Cuomo then parroted what’s become a left-wing default: Christianity.

“Remind me, Sean, are you a Christian?” Cuomo asked Duffy, to which the former congressman answered affirmatively.

“Your party basically wants to make Christianity the religion of this country, but certainly the guiding light of its party,” the host continued.

But Duffy pushed back, saying the GOP wants “freedom of religion” and “the freedom to practice whatever religion you choose.”

To which Cuomo replied, “Which often gets translated into the ability to discriminate against others” — and dropped the Big One.

“If you want to hold yourself as a Christian, you can’t make any of the arguments you’re making right now,” Cuomo told Duffy.

The whole interview is idiocy. Shame on Duffy for debasing himself by appearing on Fredo’s show. And the idea that Cuomo and his ilk calling President Trump a traitor and all manner of other things for three years is fine but now claiming that if you laugh about Trump dunking on Nancy for losing her teeth and you’re suddenly consorting with Satan is ridiculous in the extreme.

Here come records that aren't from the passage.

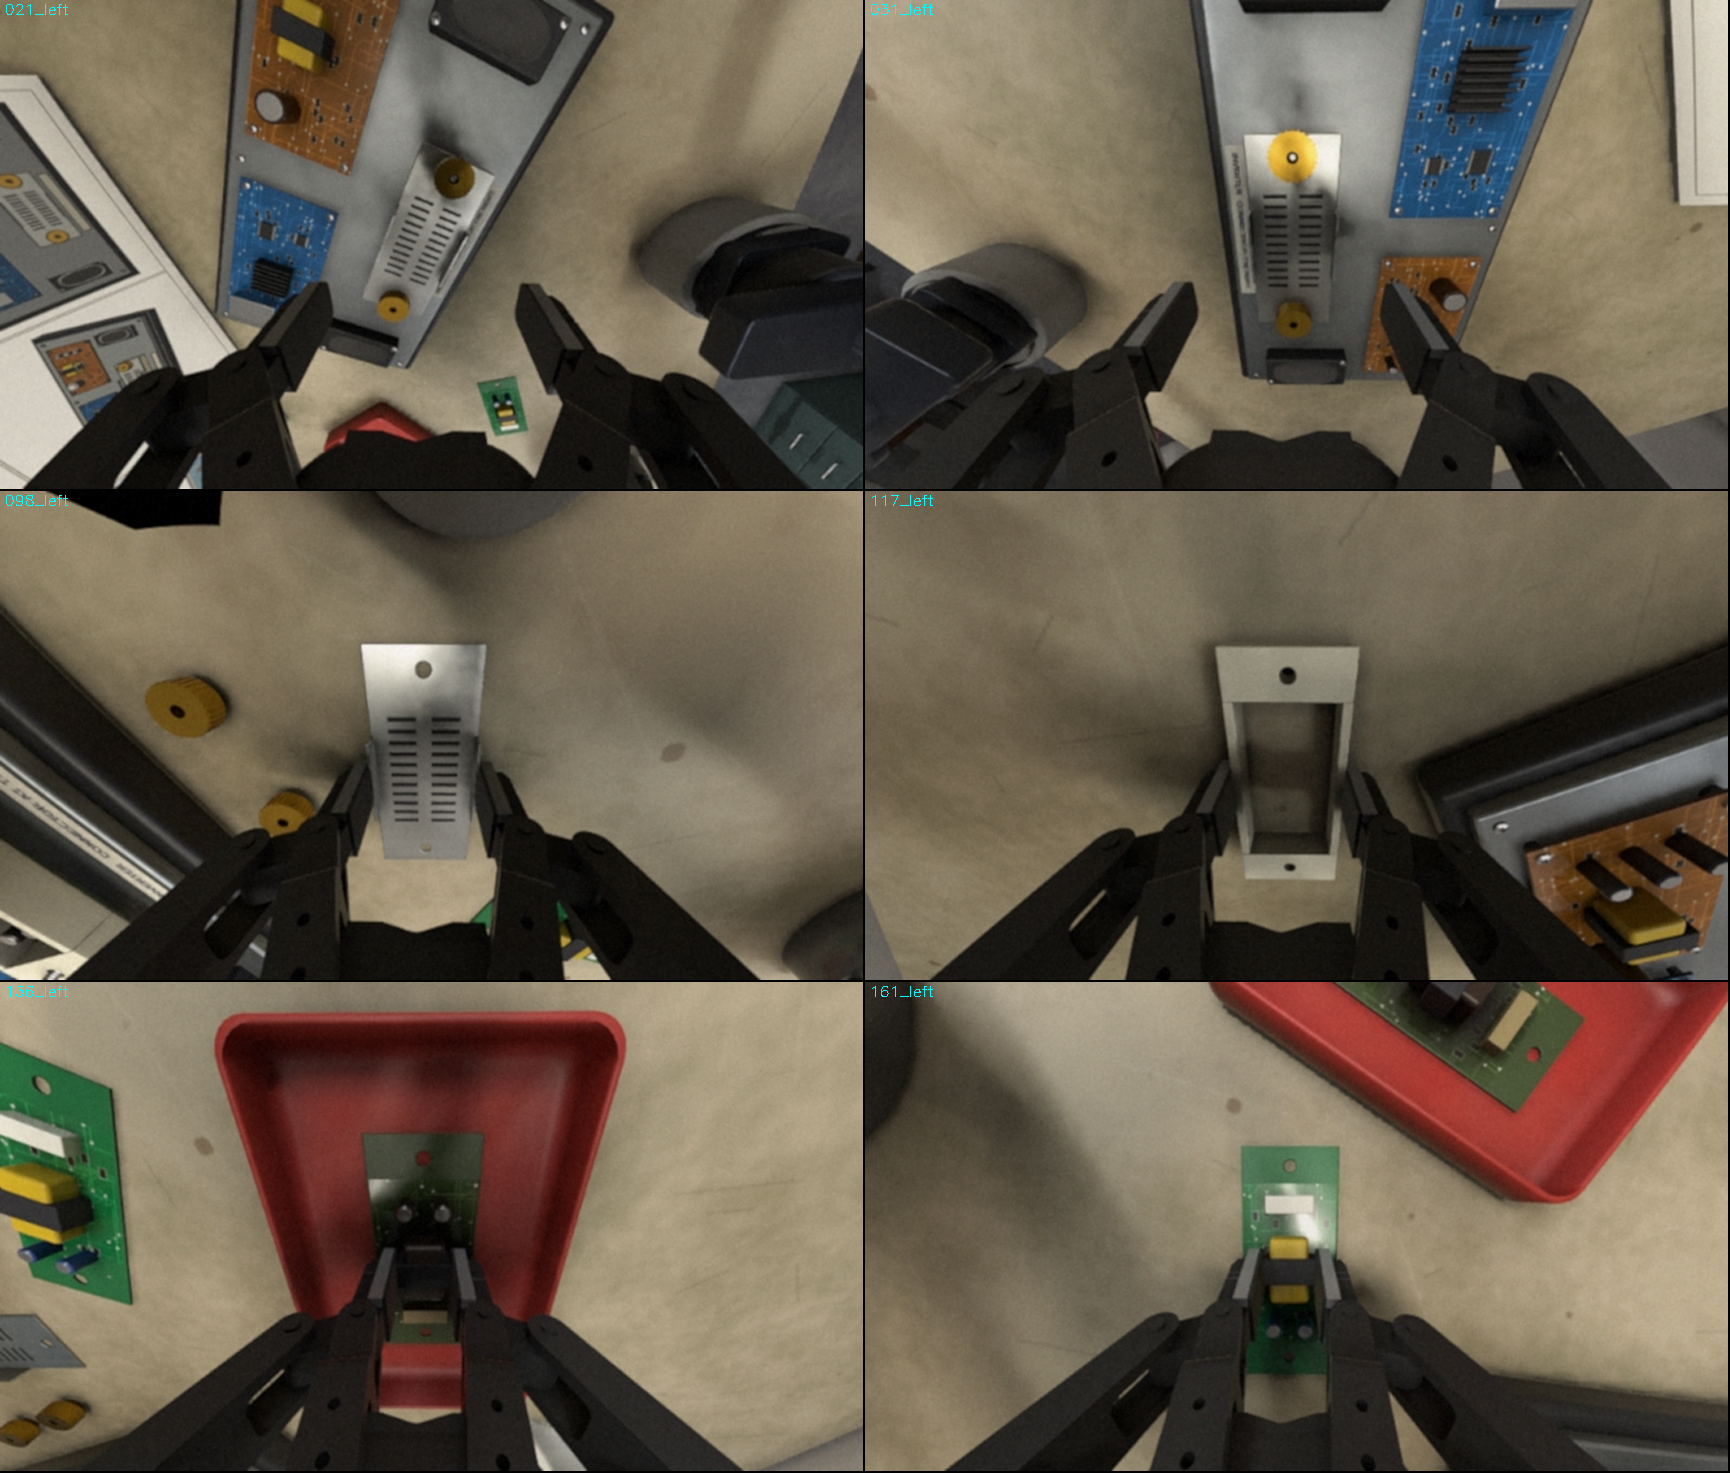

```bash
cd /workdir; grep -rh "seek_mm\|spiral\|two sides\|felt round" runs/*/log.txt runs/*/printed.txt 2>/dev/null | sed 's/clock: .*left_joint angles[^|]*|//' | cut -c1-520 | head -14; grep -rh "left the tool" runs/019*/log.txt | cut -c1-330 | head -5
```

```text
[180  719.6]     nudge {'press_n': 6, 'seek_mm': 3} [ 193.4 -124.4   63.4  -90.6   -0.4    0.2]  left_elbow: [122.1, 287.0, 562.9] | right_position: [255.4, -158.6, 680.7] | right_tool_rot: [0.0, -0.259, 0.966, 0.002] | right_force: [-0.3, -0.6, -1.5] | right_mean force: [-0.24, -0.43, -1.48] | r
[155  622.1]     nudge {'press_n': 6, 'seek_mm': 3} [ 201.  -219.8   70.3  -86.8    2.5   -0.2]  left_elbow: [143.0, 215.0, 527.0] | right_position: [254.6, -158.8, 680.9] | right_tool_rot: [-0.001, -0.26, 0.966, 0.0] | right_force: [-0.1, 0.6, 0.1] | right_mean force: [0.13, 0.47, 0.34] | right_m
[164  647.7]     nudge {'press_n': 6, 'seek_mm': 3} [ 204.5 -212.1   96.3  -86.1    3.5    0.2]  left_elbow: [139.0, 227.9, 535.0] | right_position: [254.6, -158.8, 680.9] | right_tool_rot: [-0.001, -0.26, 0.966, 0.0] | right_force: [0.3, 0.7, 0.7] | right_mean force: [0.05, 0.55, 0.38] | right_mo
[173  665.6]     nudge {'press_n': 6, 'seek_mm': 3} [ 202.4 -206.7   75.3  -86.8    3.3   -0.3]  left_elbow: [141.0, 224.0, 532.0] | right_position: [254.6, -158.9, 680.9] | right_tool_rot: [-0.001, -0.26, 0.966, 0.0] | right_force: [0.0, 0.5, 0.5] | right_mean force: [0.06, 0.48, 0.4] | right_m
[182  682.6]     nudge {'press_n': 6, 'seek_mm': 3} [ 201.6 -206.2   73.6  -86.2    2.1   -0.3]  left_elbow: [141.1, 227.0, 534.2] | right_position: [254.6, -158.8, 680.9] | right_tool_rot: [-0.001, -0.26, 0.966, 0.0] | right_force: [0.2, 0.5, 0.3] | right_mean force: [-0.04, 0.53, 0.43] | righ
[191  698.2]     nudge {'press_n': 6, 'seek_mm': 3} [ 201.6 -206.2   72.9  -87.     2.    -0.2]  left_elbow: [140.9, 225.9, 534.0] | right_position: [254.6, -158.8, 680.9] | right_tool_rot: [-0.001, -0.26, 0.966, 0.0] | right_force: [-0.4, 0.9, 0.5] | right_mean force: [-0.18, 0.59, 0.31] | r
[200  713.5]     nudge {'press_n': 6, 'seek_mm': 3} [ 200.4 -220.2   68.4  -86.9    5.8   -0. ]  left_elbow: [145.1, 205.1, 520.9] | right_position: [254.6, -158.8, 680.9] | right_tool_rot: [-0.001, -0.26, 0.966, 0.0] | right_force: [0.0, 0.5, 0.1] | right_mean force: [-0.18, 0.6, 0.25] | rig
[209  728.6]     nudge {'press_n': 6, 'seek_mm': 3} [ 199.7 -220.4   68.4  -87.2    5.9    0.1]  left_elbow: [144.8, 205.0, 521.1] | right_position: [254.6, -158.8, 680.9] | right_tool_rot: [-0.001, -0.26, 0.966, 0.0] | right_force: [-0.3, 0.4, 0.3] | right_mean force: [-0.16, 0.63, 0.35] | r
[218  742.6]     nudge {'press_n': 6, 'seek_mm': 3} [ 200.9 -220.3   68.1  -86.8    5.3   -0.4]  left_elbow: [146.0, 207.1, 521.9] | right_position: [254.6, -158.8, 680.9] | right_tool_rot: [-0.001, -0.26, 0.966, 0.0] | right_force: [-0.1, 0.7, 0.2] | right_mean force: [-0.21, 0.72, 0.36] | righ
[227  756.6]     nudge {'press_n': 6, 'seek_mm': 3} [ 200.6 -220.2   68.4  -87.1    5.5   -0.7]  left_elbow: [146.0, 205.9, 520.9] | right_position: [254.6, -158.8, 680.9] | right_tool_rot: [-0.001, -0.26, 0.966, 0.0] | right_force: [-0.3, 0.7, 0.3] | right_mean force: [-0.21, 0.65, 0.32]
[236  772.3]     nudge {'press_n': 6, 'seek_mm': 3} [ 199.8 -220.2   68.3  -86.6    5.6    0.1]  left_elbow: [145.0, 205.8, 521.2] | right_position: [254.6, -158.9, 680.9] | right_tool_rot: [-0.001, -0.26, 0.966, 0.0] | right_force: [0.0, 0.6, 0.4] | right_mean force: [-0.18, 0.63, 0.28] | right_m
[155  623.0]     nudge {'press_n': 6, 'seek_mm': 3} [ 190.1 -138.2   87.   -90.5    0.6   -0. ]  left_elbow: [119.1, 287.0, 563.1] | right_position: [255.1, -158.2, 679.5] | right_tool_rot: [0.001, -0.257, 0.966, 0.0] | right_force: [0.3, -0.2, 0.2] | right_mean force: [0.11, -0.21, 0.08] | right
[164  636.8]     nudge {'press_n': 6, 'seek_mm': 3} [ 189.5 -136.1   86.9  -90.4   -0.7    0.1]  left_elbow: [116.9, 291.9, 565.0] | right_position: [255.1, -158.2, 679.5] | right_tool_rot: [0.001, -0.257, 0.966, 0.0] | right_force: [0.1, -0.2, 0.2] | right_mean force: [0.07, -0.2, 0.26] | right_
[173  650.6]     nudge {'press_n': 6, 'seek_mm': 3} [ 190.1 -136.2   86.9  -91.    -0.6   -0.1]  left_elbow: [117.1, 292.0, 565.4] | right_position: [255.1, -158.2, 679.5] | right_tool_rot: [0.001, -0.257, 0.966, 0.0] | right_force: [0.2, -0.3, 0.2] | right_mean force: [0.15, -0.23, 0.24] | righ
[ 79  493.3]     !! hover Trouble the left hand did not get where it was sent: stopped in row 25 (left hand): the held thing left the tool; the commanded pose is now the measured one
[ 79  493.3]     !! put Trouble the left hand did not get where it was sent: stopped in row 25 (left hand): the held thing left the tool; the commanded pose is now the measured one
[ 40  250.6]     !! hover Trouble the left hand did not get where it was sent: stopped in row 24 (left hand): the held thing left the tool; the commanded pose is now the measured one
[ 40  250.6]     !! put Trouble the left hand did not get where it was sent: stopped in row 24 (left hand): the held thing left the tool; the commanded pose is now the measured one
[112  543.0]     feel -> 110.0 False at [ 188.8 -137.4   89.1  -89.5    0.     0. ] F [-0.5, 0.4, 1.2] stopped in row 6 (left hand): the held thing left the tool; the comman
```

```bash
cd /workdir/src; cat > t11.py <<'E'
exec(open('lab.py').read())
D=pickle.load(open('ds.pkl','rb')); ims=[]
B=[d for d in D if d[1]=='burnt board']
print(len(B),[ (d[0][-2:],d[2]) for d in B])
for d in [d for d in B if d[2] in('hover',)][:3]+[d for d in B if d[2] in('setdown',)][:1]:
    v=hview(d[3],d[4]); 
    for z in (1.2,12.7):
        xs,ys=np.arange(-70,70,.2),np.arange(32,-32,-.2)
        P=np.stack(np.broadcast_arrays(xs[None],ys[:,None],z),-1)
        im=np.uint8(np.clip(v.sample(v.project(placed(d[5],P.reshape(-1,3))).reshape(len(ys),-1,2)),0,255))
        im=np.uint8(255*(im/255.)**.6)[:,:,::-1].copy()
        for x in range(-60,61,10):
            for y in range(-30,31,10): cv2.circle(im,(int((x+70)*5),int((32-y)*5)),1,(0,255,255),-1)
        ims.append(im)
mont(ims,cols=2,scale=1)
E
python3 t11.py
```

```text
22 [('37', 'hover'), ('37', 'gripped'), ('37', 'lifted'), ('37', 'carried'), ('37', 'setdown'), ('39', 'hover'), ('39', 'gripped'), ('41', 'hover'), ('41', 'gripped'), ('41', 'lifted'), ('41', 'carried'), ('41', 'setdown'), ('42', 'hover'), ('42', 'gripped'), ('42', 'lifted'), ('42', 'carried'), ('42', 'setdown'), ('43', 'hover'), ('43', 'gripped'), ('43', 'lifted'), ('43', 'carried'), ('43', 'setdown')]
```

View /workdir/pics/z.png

Yesterday, we had all kinds of people on the right finding President Trump’s joke about John Dingell being in Hell a offense against Christianity, this is one of the milder examples.

https://twitter.com/EWErickson/status/1207810090037907456

I find it hard to believe that the idea of a vicious pro-abort like Dingell being in Hell is all that farfetched or that what the media approves of in the way of humor has very much to do with Christianity.

To make the entire spectacle complete, today, the magazine Christianity Today joined the fray with an opinion piece by its editor that has rapidly acquired the status of Scripture in NeverTrump circles. Let me say up front, I’m not an evangelical. I don’t read Christianity Today because I don’t care what they have to say. I don’t know their politics for the same reason.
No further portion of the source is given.